The Taiwan-based chipmaker Ralink may be the solution for many users of Mac OS X 10.4 Tiger trying to find a Wi-Fi adapter that works with their particular machine. Although few companies make Wi-Fi products that include or support Tiger drivers, several companies use chips from Broadcom, Apple’s Wi-Fi chip supplier, which enables their products to work on a Mac without additional software.

However, Broadcom’s competitors have made inroads into the Wi-Fi market, and some products that worked six months ago – for instance, a Belkin 802.11g PCI Card – have been re-engineered to save costs and no longer use Broadcom chips. Manufacturers rarely directly disclose which chips are in which products to avoid making promises about the underlying technology; they’re promising functionality (i.e., a Wi-Fi connection).

That’s what makes Ralink’s unsupported drivers for Mac OS X 10.2 through 10.4 and Linux so interesting: if you wind up with a Ralink-based device, you can still use it with your Mac. Ralink has been listening to its indirect Mac customers, because they recently updated their drivers for Mac OS X 10.4 Tiger, and they seem to release regular bug fix updates as well.

Ralink’s driver page contains downloads for supported products, but it’s organized by internal chipset and product names. I hope some enterprising soul will figure out which products and versions from major makers use Ralink chips, expanding Mac users’ options.

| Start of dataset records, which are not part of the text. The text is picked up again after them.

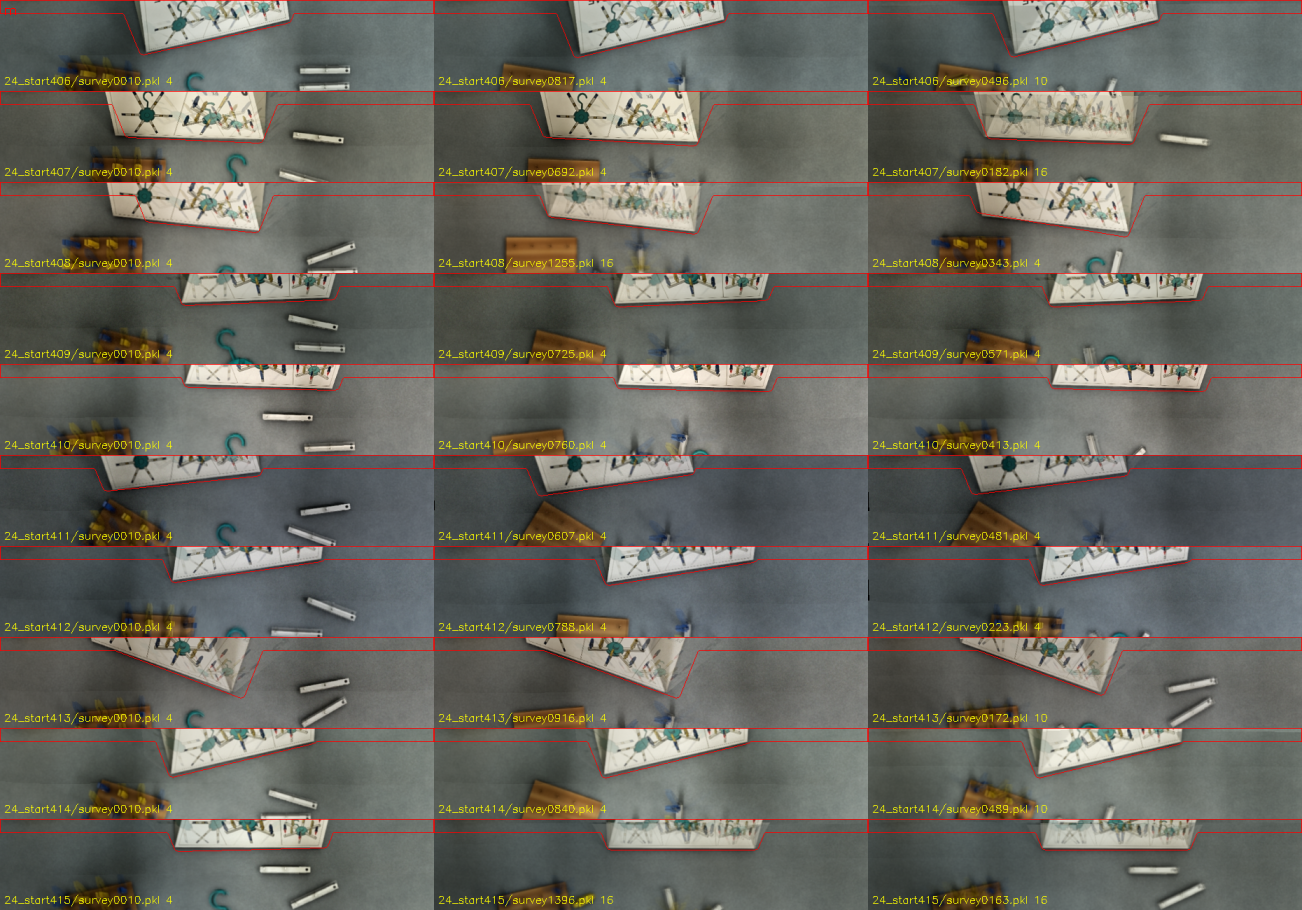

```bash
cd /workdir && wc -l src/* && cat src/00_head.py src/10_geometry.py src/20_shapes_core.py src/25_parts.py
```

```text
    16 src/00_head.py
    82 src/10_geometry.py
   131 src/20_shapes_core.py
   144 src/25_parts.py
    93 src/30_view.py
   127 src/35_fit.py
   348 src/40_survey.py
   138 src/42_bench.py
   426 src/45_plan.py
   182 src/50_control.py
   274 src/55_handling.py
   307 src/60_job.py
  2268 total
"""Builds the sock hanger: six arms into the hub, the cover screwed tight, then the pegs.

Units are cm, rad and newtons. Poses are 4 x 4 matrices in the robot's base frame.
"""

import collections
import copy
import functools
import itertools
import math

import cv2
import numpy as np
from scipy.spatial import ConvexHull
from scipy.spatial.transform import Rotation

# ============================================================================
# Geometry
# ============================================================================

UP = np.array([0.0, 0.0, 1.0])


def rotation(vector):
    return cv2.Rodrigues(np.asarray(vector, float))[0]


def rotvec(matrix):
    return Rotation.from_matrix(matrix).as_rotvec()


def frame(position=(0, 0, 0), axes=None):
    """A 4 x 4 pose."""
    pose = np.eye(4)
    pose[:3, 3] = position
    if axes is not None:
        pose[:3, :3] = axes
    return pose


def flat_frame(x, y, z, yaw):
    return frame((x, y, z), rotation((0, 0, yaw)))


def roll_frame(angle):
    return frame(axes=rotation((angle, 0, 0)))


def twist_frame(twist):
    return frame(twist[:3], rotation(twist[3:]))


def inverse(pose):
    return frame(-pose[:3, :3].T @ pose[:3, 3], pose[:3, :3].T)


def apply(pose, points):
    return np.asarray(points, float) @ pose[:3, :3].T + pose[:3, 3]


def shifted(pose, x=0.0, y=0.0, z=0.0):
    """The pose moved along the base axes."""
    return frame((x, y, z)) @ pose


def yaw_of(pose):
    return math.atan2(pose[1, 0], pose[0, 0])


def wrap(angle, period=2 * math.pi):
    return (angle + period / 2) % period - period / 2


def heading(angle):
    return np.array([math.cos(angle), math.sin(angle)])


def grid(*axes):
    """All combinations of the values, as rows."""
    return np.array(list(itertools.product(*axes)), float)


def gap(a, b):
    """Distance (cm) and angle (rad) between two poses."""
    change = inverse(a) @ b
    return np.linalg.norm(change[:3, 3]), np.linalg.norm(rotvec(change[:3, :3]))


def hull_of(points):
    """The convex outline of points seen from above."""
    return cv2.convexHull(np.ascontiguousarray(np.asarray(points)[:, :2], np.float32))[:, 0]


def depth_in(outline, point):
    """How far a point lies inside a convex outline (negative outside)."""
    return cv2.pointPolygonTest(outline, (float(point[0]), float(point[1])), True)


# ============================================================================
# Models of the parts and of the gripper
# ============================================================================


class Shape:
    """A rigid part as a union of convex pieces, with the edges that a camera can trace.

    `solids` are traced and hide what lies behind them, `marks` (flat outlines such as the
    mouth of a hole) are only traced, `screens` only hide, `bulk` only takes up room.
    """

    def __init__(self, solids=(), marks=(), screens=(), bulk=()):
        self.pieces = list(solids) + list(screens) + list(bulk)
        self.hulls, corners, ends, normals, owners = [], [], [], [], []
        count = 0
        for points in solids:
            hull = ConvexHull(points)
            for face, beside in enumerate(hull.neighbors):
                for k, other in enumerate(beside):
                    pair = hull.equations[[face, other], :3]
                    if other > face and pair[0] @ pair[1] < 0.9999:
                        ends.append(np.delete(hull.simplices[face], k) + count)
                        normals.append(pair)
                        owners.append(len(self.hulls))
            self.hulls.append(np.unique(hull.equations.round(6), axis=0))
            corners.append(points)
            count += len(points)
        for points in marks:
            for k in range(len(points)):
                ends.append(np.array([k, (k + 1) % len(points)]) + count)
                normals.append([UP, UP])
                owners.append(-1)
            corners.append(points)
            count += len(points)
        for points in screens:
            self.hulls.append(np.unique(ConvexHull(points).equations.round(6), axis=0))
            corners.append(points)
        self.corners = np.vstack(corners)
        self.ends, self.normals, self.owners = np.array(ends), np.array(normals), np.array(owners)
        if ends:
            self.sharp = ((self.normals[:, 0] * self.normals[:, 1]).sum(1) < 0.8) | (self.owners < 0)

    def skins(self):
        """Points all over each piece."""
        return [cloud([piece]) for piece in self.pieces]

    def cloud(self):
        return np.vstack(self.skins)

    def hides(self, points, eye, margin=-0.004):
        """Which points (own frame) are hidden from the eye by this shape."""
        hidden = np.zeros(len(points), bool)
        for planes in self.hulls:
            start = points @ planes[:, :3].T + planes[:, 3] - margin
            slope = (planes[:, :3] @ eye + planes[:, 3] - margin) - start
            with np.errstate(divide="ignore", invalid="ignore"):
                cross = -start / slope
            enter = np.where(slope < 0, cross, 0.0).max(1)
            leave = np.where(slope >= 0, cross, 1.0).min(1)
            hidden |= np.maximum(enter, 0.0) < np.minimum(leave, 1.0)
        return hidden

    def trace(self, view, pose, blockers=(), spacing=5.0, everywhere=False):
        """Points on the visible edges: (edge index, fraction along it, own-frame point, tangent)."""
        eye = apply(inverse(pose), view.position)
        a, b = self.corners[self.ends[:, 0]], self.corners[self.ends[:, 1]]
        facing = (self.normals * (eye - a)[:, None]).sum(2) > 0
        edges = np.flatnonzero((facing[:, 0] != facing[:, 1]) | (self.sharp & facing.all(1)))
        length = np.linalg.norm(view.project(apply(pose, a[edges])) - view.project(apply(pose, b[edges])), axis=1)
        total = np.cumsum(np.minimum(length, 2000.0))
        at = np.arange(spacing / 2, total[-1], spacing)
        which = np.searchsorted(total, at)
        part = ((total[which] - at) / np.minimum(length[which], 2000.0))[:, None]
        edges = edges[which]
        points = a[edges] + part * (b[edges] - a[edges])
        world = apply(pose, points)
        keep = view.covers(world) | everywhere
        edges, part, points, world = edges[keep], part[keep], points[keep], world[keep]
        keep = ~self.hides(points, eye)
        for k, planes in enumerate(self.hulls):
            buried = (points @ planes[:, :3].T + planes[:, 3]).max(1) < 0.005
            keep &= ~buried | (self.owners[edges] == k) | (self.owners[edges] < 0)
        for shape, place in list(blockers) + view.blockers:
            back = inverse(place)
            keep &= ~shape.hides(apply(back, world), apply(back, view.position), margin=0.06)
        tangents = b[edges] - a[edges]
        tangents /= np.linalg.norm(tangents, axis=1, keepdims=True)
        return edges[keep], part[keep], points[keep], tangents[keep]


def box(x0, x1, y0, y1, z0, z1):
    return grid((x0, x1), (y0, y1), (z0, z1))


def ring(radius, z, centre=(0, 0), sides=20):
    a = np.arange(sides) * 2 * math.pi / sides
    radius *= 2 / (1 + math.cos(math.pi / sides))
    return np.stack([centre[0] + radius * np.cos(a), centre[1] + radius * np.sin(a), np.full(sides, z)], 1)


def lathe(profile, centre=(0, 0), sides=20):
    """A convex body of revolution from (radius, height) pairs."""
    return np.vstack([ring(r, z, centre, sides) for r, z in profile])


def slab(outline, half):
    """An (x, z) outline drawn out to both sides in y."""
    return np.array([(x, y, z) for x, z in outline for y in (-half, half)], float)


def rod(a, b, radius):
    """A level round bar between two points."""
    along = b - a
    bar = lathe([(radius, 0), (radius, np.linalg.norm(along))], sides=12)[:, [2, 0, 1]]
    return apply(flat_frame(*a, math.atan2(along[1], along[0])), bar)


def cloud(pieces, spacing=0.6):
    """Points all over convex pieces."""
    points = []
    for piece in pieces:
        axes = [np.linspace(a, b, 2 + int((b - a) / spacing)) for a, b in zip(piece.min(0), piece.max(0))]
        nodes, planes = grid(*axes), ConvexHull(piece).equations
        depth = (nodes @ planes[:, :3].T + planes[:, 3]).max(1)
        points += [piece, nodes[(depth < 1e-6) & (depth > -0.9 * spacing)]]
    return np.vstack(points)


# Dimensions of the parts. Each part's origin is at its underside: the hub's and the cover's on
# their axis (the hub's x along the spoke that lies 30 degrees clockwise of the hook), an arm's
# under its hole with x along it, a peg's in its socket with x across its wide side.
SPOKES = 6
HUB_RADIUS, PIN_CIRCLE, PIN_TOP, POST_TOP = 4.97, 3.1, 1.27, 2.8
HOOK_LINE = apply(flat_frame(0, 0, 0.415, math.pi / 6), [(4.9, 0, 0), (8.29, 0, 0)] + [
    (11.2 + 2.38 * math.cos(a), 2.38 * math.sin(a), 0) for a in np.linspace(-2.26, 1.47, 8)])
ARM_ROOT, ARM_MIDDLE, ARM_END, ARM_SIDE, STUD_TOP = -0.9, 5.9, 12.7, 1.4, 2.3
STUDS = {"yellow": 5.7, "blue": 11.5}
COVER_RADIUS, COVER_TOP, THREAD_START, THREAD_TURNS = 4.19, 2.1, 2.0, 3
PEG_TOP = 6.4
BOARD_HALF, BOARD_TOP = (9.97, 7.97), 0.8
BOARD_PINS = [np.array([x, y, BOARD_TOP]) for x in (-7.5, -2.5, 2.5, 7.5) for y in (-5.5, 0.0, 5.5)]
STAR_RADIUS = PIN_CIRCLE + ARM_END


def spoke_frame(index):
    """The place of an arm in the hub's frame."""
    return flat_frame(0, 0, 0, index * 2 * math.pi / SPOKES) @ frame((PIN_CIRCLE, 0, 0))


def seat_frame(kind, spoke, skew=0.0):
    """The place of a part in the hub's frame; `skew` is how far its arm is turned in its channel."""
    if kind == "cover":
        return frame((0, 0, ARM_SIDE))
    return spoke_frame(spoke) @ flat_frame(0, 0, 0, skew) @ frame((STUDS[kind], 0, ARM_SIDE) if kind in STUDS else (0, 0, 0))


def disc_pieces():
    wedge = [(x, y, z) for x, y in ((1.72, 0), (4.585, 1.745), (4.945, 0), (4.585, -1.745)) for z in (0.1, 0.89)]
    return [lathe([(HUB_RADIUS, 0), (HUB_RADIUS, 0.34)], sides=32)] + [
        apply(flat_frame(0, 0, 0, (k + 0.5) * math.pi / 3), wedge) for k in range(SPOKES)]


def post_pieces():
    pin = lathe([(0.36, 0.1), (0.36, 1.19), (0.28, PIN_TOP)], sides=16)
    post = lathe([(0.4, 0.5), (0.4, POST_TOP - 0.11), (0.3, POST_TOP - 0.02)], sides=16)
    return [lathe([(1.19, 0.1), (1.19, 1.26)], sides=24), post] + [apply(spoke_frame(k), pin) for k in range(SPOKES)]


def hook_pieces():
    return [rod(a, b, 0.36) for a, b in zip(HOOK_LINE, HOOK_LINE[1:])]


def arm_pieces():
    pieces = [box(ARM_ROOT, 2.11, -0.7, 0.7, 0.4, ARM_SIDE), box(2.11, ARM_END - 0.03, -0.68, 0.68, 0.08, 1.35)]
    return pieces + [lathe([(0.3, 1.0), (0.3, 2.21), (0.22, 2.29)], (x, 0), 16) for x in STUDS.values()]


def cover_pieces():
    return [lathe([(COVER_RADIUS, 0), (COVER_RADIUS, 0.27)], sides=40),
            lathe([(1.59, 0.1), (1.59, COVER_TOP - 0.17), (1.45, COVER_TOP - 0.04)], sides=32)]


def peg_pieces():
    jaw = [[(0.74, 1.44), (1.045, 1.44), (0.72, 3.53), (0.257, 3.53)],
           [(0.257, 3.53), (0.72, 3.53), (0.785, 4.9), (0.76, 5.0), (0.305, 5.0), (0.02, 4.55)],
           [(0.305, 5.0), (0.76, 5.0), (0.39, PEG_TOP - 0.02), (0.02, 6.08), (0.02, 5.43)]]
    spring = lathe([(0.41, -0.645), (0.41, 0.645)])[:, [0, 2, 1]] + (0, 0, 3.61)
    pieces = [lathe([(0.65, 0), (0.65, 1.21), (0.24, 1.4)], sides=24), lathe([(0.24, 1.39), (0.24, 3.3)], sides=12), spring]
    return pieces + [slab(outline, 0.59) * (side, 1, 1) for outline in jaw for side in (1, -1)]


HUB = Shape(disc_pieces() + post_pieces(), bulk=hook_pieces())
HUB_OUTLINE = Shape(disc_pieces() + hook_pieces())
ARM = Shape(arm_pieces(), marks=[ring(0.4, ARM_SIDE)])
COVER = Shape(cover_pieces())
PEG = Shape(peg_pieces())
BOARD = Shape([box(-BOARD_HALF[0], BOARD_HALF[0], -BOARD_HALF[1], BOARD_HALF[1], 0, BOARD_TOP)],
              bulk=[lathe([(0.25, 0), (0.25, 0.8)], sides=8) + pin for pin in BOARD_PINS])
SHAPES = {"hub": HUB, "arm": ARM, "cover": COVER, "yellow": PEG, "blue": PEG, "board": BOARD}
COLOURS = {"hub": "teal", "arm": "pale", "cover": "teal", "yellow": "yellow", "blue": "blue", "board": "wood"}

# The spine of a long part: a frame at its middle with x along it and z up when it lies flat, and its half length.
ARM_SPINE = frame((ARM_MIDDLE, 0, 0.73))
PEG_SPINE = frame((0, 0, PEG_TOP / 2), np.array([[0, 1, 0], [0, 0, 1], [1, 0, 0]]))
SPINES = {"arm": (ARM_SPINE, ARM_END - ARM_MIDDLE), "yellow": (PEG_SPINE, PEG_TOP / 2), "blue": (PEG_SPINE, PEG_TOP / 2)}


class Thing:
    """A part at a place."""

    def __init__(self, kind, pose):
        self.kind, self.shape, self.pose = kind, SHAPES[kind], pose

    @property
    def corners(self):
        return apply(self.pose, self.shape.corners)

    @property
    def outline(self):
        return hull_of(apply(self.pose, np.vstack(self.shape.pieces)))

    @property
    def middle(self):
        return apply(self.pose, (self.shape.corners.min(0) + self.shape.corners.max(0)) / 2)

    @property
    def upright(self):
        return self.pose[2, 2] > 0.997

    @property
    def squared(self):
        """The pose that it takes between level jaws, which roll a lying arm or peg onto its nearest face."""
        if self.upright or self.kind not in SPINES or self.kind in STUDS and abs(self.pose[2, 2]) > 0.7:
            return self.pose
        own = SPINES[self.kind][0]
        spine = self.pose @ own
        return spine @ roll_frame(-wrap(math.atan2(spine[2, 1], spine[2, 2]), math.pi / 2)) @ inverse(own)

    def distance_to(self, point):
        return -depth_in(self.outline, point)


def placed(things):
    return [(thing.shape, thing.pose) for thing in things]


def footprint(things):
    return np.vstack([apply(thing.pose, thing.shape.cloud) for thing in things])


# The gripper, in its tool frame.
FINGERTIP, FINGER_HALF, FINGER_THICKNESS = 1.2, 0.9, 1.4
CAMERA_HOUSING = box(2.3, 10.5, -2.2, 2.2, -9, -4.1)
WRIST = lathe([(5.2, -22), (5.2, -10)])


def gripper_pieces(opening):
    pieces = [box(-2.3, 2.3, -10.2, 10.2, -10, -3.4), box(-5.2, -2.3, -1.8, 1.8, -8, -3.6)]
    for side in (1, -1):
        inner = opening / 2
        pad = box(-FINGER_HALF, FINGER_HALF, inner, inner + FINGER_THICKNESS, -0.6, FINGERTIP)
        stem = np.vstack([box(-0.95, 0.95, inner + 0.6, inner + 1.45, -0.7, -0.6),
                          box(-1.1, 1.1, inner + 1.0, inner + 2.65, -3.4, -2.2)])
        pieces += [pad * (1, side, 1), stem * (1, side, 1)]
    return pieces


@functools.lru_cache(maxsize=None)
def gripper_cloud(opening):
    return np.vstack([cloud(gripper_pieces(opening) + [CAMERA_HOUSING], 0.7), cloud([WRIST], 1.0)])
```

Belkin’s 802.11g PCI Card (part number F5D7000) claims to have Mac OS X 10.2 and 10.3 (not 10.4) compatibility on its detail page, but doesn’t offer drivers for download via the linked page. Al Varnell wrote in point out that you must take a different route to find drivers by visiting Belkin’s download section and navigating to the product. I have no idea why the drivers aren’t properly linked in both directions! The drivers were updated in April, 2005 and include no mention of Tiger compatibility. (Belkin also has Panther drivers for other products.)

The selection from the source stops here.